Jak informował w dniu podpisania umów ramowych na produkcję 1400 Borsuków w Hucie Stalowa Wola szef MON wicepremier Mariusz Błaszczak przyszły cięższy polski bojowy wóz piechoty posadowiony na produkowanym w Stalowej Woli licencyjnym podwoziu gąsienicowym armatohaubic Krab będzie towarzyszył w boju zakontraktowanym już w USA, potężnym amerykańskim czołgom Abrams skoncentrowanym w przyszłości w 18. Żelaznej Dywizji.
Agencja Uzbrojenia MON nie kryje, iż oczekuje szybkich postępów w projektowaniu nowego bojowego pojazdu, tym bardziej ze wiele rozwiązań technicznych zostanie do cięższego bwp przeniesionych z kwalifikowanego już do seryjnej produkcji „Borsuka".

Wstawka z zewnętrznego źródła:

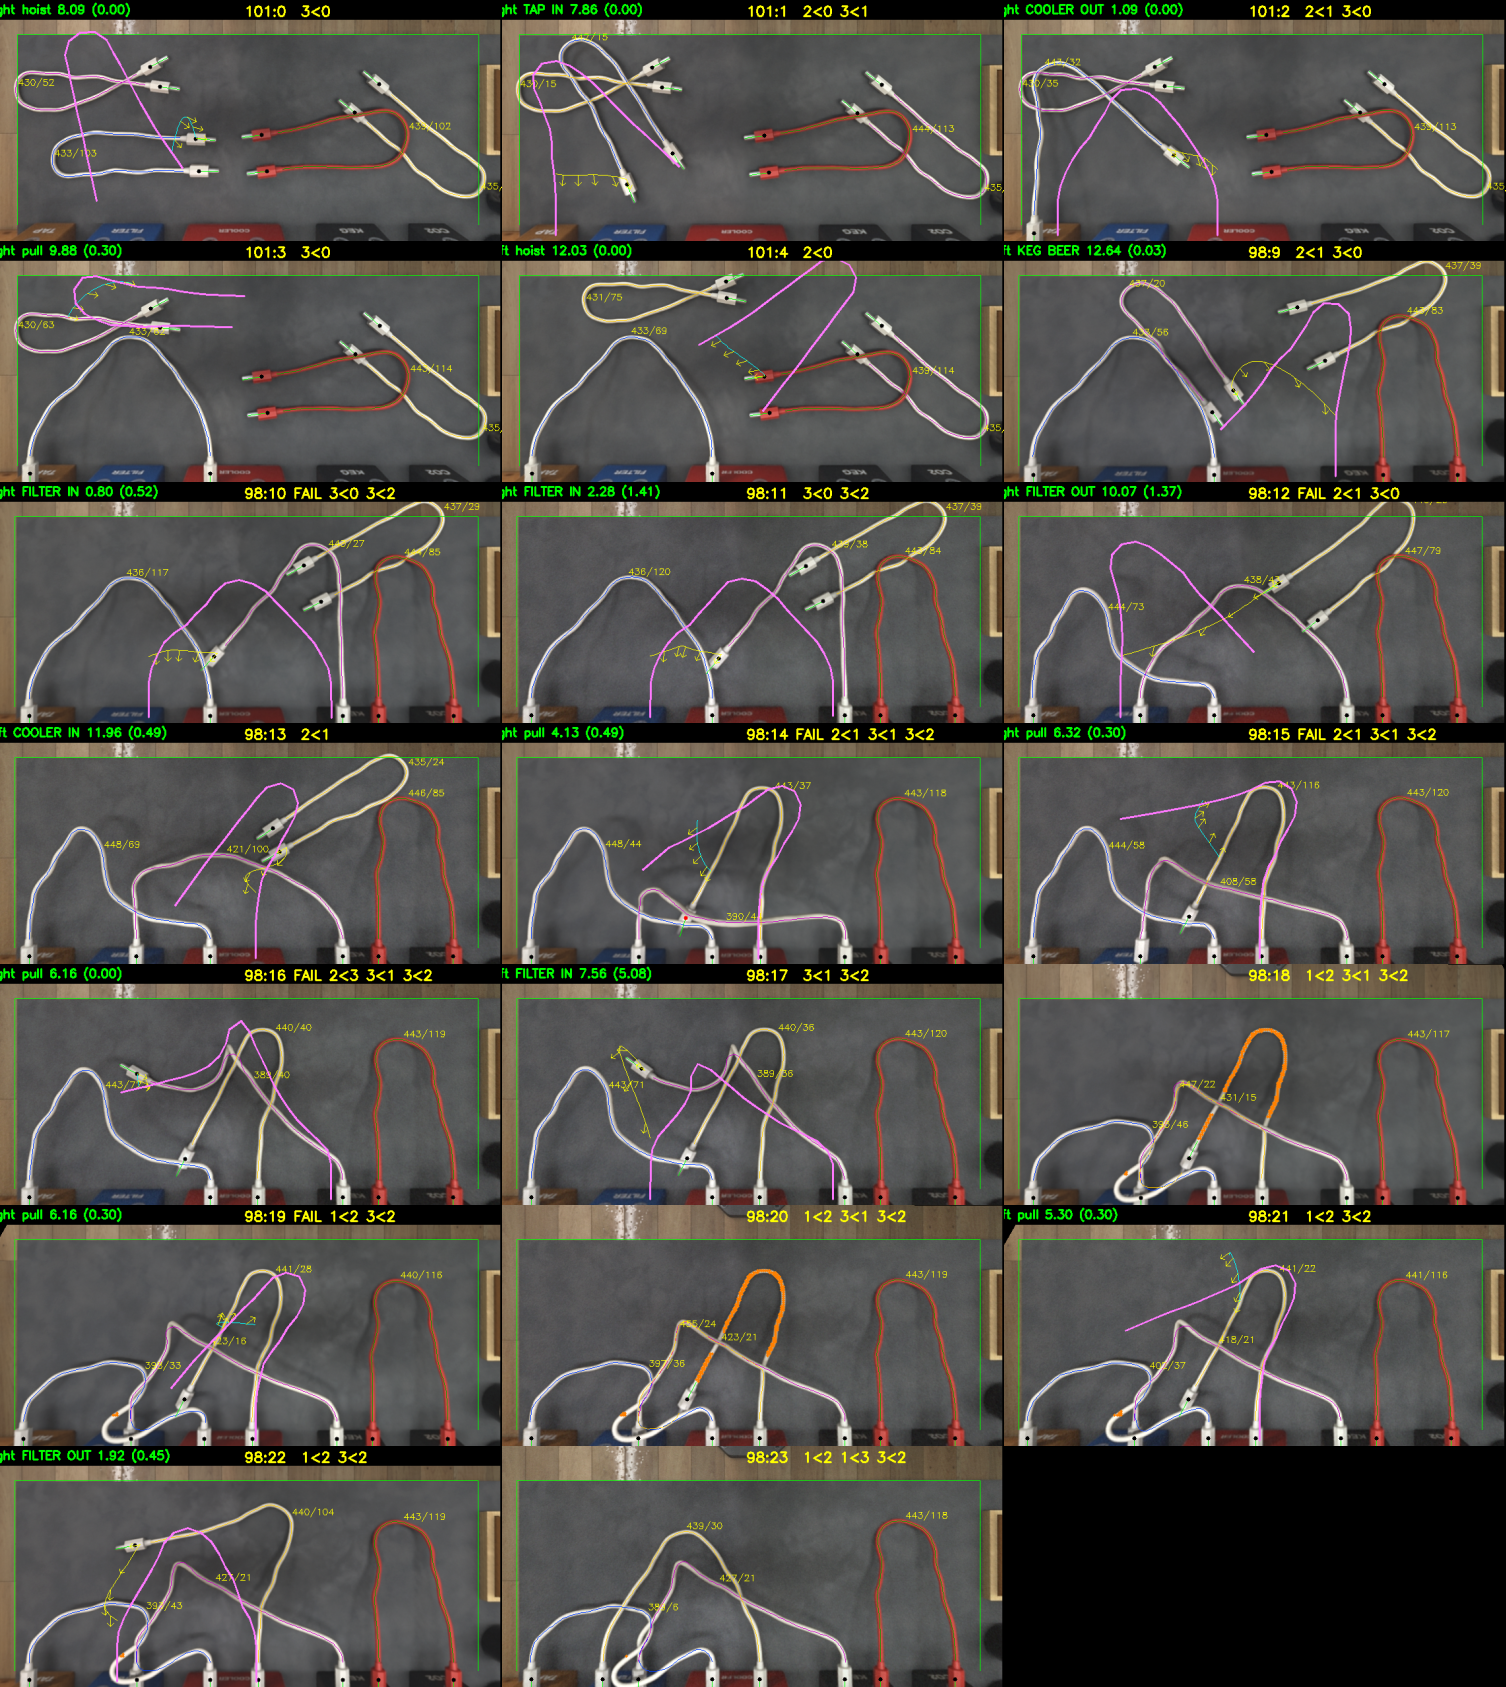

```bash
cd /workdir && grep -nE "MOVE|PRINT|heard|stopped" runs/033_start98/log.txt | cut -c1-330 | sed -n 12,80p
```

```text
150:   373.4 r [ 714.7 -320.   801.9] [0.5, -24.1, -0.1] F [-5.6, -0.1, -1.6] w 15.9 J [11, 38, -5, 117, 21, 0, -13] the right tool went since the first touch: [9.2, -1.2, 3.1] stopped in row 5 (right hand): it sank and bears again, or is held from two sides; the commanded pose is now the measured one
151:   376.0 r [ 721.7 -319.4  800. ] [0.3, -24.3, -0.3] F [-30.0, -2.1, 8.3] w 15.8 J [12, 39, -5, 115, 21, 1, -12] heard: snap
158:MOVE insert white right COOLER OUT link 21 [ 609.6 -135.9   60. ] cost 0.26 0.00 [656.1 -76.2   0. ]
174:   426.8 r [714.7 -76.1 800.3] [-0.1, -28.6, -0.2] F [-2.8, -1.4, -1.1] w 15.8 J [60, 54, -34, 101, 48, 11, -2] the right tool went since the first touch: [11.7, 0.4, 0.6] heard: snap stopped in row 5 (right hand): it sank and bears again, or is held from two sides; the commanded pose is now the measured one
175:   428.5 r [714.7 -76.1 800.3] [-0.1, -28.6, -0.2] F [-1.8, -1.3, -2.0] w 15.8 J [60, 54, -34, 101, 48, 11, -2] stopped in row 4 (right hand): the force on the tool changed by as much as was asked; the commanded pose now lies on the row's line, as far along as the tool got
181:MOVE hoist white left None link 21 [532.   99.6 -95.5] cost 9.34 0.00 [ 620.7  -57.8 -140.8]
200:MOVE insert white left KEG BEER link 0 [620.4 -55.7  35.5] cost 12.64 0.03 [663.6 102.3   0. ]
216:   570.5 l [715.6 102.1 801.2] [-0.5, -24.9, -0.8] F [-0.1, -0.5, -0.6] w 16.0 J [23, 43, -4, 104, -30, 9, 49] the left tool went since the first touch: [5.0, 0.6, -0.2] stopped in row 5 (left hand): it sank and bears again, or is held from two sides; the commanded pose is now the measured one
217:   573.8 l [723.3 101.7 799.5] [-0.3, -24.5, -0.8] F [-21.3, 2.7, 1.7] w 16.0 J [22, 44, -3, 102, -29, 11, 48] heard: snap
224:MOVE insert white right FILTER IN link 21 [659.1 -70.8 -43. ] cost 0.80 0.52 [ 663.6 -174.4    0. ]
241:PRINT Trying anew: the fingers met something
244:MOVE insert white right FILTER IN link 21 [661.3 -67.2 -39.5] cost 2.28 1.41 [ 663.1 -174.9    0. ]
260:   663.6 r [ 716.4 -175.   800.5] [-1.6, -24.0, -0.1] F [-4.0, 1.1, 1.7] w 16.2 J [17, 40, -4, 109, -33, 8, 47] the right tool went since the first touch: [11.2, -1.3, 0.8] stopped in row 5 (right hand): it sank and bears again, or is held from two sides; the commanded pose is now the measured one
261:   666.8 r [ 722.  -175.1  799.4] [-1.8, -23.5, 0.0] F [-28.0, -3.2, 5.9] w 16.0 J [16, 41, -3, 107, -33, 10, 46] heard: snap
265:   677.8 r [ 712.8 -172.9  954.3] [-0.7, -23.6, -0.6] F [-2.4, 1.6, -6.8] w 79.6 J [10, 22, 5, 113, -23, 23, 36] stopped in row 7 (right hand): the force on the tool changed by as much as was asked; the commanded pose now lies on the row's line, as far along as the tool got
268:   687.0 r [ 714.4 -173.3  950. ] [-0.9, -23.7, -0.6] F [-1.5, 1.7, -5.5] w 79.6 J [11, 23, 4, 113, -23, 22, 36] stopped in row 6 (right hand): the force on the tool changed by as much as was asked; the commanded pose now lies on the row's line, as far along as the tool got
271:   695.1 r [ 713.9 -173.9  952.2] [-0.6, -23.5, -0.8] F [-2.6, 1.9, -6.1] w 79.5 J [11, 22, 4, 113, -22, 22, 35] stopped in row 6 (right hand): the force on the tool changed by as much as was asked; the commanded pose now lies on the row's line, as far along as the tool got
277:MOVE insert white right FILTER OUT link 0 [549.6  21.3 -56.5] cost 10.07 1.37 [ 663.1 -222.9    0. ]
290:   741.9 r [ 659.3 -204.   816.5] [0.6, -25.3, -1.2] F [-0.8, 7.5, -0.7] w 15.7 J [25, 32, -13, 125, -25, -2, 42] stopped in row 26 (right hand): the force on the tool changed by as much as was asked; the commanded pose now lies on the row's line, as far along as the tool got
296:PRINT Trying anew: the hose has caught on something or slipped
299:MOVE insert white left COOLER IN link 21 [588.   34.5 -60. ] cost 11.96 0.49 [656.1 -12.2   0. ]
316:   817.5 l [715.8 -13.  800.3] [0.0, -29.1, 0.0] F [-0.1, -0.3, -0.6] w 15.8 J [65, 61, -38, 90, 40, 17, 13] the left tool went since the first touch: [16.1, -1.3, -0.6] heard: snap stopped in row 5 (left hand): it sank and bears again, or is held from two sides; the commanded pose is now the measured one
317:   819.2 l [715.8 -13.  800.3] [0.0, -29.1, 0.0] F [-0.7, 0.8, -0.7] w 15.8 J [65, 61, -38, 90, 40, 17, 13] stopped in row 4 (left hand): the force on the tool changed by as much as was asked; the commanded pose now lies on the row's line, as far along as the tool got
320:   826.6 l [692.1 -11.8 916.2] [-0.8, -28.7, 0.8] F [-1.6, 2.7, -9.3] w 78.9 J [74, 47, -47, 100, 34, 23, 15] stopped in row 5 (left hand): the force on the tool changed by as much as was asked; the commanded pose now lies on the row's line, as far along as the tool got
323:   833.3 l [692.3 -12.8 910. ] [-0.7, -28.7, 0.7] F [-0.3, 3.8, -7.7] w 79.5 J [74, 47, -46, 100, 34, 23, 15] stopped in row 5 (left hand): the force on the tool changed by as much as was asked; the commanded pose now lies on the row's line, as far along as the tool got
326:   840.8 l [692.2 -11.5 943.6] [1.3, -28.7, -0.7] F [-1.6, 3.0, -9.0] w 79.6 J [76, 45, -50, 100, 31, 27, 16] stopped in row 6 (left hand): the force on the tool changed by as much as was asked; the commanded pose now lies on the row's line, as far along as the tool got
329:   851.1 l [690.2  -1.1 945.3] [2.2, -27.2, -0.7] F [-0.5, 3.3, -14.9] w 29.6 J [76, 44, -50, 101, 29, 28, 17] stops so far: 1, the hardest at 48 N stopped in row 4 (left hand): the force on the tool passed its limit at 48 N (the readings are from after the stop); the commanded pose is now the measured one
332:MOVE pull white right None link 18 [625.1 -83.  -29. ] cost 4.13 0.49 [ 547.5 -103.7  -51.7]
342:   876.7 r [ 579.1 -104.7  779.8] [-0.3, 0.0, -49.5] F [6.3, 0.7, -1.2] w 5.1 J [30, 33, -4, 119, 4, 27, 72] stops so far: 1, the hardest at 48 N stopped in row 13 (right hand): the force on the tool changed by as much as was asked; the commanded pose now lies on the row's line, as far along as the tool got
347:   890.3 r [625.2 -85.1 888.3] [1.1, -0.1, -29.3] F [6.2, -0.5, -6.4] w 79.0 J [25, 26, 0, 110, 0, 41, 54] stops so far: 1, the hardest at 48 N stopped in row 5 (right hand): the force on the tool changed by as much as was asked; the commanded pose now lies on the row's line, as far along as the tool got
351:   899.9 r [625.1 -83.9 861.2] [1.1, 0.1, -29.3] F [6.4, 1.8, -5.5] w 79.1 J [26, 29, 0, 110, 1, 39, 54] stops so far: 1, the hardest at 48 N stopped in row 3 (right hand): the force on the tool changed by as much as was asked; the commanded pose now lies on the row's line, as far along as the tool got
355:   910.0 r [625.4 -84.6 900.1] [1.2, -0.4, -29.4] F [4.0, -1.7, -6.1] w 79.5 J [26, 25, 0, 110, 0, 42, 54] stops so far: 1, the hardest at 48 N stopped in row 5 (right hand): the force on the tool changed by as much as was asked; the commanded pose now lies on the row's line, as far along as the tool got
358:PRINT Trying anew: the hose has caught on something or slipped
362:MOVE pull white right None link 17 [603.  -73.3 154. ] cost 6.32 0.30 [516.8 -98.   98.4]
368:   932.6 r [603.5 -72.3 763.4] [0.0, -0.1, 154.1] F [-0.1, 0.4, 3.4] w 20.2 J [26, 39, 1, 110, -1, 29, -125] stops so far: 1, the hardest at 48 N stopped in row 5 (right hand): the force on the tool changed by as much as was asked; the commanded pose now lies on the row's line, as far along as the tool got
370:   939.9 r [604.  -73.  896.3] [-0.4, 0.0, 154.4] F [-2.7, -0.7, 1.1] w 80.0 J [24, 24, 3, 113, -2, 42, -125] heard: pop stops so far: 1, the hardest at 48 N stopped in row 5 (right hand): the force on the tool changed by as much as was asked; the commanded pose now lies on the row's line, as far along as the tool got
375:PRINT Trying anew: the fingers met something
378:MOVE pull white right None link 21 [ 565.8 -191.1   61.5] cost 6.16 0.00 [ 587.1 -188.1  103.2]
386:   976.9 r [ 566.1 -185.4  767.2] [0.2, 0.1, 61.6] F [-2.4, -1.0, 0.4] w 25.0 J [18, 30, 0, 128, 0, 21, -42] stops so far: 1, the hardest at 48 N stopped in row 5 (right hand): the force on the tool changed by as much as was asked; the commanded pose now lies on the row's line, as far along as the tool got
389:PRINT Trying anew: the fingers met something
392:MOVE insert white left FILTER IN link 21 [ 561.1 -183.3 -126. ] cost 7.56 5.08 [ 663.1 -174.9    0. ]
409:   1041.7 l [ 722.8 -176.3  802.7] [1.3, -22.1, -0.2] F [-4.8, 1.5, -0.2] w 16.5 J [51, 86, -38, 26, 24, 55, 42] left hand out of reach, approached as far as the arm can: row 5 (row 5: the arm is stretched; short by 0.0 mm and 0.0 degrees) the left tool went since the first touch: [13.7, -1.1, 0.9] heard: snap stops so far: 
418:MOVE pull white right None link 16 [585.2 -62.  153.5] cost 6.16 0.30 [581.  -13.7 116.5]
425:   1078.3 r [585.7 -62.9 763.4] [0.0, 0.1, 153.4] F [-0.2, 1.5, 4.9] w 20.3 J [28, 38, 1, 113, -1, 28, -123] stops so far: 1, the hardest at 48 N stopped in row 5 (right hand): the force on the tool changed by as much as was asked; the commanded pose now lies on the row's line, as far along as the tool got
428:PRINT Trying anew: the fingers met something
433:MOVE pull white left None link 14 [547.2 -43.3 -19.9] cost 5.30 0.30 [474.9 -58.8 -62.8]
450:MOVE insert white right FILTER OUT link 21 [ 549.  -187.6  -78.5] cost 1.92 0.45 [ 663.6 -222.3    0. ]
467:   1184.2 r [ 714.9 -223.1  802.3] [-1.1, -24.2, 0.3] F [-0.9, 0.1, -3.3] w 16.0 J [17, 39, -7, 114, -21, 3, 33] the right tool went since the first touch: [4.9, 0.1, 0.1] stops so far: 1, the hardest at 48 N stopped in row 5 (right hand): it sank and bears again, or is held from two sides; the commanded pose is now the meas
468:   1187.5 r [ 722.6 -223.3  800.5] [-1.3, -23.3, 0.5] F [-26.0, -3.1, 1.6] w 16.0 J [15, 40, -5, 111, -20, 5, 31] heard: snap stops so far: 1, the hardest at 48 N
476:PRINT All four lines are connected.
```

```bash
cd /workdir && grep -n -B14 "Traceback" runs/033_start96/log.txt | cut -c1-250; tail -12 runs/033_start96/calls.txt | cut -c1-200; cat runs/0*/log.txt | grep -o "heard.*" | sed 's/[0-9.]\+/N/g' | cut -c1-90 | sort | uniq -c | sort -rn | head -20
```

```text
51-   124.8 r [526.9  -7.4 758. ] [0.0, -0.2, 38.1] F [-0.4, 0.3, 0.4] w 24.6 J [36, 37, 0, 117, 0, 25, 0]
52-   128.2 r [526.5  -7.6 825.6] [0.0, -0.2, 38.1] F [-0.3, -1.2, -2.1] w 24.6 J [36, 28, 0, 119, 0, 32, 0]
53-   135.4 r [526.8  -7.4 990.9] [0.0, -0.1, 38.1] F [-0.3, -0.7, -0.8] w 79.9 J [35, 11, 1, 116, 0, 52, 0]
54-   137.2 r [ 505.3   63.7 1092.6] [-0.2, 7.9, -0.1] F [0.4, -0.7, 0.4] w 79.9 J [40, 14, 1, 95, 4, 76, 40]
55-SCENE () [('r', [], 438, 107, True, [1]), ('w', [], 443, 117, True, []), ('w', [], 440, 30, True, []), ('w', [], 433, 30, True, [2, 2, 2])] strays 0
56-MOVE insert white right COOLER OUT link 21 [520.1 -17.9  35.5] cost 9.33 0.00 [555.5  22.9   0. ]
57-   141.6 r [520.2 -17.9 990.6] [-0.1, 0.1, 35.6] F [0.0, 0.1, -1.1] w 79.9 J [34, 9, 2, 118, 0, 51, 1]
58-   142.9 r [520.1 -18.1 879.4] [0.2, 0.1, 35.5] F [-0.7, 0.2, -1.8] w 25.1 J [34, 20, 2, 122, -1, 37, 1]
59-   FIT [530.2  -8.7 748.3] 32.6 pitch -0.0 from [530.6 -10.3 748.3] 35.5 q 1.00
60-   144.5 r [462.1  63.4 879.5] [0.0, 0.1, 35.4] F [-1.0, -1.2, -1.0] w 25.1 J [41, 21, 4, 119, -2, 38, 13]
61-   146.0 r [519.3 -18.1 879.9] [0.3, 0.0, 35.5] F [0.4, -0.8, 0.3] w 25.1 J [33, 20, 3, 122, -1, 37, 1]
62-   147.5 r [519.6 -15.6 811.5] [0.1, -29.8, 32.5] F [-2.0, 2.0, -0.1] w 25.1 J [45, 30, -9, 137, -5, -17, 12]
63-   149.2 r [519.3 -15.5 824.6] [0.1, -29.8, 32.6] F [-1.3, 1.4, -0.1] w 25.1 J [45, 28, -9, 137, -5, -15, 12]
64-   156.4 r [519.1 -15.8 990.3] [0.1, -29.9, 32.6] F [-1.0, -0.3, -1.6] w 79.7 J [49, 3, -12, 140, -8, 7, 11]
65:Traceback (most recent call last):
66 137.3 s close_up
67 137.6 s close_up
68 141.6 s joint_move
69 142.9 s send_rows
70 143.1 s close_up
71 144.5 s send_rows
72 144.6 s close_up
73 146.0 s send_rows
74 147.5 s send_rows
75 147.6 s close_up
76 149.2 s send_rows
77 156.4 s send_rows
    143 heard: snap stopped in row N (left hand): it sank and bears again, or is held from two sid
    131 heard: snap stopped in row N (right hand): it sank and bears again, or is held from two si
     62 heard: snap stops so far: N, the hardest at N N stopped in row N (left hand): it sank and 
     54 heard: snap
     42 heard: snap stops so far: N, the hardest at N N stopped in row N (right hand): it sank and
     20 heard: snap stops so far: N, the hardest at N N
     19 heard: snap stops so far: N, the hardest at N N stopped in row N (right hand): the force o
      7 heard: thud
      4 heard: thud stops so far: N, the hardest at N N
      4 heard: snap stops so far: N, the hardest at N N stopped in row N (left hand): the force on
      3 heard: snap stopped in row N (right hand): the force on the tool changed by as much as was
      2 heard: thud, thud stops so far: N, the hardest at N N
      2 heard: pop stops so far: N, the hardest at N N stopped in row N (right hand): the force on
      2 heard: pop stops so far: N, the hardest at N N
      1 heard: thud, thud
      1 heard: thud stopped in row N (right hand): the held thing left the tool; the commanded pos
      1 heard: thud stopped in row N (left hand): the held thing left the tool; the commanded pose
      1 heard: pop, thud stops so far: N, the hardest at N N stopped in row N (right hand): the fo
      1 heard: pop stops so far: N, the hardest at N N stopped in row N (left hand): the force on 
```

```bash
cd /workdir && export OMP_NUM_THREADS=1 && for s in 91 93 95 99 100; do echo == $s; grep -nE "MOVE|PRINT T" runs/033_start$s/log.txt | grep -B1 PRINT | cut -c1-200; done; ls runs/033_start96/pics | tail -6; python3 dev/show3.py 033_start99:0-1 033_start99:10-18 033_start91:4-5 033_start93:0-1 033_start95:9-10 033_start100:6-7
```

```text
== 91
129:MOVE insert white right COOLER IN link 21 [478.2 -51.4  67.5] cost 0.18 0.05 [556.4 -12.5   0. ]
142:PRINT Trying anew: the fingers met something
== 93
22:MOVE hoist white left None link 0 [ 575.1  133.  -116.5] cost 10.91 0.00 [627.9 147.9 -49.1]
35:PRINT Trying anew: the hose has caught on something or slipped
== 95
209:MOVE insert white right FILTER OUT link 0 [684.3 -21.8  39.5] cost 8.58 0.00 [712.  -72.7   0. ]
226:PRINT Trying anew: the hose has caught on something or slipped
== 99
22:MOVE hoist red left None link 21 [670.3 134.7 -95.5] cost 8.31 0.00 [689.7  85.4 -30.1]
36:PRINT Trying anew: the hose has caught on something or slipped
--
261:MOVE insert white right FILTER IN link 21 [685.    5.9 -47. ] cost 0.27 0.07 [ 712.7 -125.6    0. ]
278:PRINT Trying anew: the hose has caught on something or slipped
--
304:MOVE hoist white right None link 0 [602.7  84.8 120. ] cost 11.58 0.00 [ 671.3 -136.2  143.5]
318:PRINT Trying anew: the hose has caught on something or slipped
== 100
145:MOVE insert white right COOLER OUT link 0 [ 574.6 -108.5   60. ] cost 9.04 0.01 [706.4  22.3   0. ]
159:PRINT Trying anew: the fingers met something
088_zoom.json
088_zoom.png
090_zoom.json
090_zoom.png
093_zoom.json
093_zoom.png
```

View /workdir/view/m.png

Ta sama wieża dla obydwu pojazdów
Ppłk Krzysztof Płatek rzecznik Agencji Uzbrojenia potwierdza, że nowy wóz będzie korzystał z takiej samej co borsuk zdalnie sterowanej wieży ZSSW-30, w której zabudowana zostanie armata większego kalibru, np. 40 mm. Zdaniem specjalistów nie powinien być to problem, ponieważ od początku konstruktorzy przewidywali możliwość zintegrowania bezzałogowej wieży ZSSW z działami większymi niż standardowe „borsukowe" armaty 30 mm.
ZSSW-30
Największe różnice między tworzonym dopiero bewupem a borsukiem dotyczą podwozi i kadłubów pojazdów. Nowy wóz ma wykorzystać platformę samobieżnej koreańskiej haubicy K9, która jest większa i cięższa od rodzimej konstrukcji zastosowanej w Borsuku. Na tych samych licencyjnych podwoziach są również osadzone stalowowolskie haubice samobieżne Krab.